Almeno venerdì, nessun inning è stato più cruciale del primo.

“Il baseball post-stagione è tutto incentrato sullo slancio”, ha detto Burnes. “Quando una squadra prende lo slancio, è difficile fermarlo ed è difficile invertire la rotta. Quindi Rowdy che ha fatto quel gioco lì ovviamente ci ha dato lo slancio, ma ha fermato il loro slancio. Avevano il primo e il terzo, nessuno fuori. Avrebbe potuto intensificarsi rapidamente”.

Che i Brewers vincessero il loro matchup inaugurale della postseason contro Atlanta mantenendo il punteggio basso non sorprenderebbe praticamente nessuno intorno a Milwaukee, dove il pitching è stato un’arte alta quest’anno.

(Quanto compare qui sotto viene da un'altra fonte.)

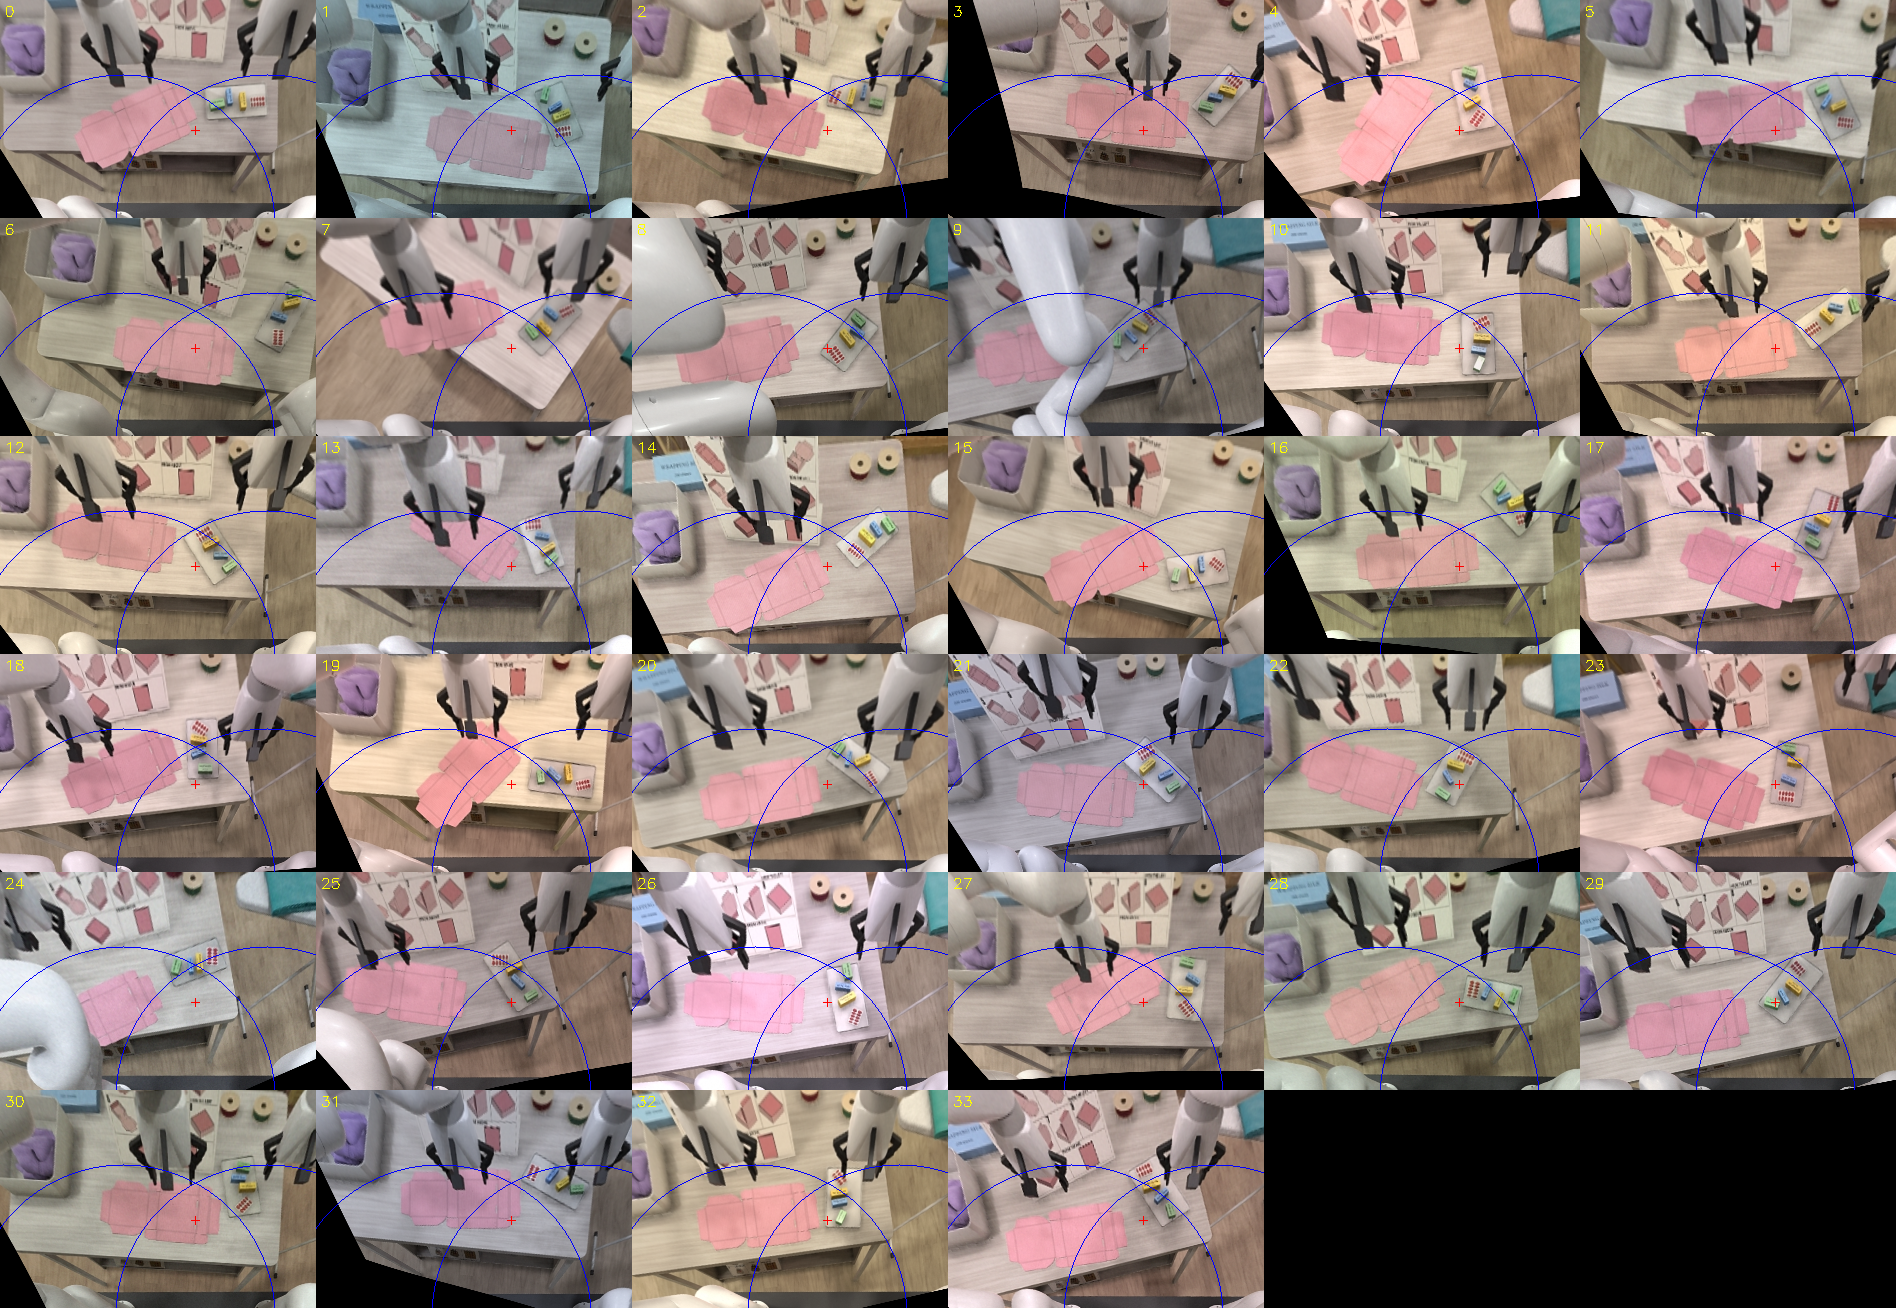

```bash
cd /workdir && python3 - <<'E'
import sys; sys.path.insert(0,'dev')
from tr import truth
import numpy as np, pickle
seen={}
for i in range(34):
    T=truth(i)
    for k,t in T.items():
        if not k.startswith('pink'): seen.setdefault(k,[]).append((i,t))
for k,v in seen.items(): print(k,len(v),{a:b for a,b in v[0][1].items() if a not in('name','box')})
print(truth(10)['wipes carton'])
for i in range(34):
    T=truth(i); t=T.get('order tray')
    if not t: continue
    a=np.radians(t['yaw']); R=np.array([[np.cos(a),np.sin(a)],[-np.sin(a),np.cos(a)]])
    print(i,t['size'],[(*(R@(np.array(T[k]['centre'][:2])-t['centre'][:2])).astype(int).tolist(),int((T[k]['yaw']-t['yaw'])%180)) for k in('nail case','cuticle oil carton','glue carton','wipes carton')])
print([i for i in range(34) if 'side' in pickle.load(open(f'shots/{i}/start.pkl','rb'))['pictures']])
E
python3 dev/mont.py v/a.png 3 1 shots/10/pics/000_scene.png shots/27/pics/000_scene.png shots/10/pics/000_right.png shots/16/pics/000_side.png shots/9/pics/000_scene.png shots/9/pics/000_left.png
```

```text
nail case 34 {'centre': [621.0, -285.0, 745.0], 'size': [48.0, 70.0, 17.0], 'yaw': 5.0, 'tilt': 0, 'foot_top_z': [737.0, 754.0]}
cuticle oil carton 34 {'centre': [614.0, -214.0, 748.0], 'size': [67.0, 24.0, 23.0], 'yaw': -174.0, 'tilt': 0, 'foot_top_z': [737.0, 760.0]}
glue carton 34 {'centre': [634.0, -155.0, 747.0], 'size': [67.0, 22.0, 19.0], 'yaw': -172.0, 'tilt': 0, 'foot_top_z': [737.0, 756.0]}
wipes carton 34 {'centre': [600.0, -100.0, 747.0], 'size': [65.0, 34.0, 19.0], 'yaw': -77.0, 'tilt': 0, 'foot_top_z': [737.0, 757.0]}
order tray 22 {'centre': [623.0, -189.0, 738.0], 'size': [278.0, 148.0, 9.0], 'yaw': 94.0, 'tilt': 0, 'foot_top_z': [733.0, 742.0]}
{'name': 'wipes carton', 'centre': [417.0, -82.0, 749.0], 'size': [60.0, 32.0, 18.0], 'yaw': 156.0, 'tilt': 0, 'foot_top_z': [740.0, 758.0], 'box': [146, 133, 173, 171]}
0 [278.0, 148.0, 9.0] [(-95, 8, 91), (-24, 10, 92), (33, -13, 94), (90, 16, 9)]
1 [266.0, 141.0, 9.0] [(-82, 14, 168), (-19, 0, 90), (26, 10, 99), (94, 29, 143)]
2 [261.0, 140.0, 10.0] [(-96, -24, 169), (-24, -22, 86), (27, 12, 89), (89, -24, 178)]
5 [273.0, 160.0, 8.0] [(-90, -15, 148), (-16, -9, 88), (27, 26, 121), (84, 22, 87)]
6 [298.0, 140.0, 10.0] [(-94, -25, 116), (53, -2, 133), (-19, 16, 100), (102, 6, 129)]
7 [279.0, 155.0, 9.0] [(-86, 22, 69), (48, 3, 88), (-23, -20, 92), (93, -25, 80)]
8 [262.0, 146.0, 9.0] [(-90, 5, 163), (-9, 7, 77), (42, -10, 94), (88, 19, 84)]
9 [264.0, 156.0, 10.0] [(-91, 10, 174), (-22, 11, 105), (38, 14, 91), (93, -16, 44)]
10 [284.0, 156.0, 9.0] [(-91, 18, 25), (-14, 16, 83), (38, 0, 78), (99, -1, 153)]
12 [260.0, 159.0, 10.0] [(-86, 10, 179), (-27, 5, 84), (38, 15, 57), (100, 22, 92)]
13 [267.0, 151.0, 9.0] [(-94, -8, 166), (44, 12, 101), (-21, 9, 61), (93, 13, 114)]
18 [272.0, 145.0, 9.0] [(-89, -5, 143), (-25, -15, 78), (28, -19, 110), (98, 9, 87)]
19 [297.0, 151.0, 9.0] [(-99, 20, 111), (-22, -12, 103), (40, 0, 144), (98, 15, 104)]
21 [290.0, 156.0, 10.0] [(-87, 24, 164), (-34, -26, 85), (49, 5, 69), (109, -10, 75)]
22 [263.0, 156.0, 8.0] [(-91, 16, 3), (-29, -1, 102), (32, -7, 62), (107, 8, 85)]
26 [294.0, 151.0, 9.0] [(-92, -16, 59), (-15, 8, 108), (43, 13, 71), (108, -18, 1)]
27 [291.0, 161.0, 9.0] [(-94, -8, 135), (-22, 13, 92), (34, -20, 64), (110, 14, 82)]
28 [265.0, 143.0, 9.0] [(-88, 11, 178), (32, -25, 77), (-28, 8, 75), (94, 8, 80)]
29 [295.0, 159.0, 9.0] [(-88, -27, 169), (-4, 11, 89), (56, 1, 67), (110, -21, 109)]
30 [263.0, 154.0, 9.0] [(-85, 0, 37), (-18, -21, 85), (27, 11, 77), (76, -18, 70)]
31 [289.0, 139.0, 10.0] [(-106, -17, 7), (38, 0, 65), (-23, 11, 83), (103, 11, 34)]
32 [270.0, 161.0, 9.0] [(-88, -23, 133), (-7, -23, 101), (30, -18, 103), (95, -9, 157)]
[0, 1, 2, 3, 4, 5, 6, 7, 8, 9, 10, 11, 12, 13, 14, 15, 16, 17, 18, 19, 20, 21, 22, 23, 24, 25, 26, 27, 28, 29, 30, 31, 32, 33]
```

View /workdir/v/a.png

Se volevano litigare, non avevano scelta. La formazione di Milwaukee, anche con l’ex vincitore del Most Valuable Player Award Christian Yelich, ha gestito una media della stagione regolare che era buona solo per il penultimo in NL Anche i Brewers hanno appena colpito per il potere, finendo ottavo in NL in fuoricampo della stagione regolare.

Ma i lanciatori di Milwaukee hanno tormentato i rivali, lanciando 19 shutouts, il massimo nelle major, e registrando 1.618 strikeout, anche i migliori nel baseball. Bud Selig, l’ex commissario del baseball e un tempo proprietario dei Brewers, ha affermato giovedì che Milwaukee avanzerà “per quanto lo richiede il lancio”.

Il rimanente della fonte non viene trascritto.